South Korea’s public health body sought to reassure the public on Wednesday after nine people died after receiving an influenza vaccine, insisting that they have not yet found a direct link between their deaths and the vaccination.
Authorities said they planned to continue the national flu vaccination program.
The head of the Korea Disease Control and Prevention Agency (KDCA), Jeong Eun-kyeong, said at a press briefing that his agency is currently carrying out thorough investigations into the deaths of nine people.

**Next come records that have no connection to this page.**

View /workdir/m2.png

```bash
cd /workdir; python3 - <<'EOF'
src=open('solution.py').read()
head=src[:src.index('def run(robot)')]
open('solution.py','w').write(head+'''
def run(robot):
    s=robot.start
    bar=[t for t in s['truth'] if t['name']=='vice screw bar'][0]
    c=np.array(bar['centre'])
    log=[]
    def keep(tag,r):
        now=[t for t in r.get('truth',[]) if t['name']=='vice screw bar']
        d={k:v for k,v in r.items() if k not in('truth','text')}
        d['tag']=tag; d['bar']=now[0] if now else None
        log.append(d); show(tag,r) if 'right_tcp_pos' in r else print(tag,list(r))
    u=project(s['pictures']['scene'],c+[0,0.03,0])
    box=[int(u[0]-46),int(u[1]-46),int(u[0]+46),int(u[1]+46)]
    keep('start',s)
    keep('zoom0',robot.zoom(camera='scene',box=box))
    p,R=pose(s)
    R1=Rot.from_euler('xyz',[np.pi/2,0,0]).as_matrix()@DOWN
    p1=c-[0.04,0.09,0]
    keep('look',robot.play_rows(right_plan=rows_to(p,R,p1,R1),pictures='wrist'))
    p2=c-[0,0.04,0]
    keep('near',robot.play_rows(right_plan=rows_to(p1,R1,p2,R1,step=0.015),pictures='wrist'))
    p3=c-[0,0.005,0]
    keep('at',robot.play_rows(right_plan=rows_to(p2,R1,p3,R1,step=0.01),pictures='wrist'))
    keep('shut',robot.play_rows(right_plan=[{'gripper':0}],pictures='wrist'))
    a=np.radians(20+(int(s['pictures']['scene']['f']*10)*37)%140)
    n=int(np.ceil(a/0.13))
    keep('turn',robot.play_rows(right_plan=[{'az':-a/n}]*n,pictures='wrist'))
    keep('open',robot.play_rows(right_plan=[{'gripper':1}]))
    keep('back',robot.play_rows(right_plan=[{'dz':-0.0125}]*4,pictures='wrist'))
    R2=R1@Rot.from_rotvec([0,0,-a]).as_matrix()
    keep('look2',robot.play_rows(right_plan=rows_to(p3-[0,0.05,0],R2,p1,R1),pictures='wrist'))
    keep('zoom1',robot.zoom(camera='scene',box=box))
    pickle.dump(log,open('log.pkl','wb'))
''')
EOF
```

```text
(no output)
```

“We have not found a direct connection between deaths and vaccines, or a relation between adverse effects of flu shots and deaths,” he explained. “We have reviewed whether it is appropriate to continue the vaccination or better to suspend and wait for the results.”
“We came to the conclusion that the deaths had no direct relations with the vaccination given the limited data we have now and without detailed post mortem reports,” he continued. “Considering no major severe adverse effects have been reported from a specific vaccine, we decided not to stop flu vaccinations.”
Jeong added that the deaths may be the result of anaphylactic shock, a serious allergic reaction to an immunization, although epidemiological investigations and autopsies are still ongoing.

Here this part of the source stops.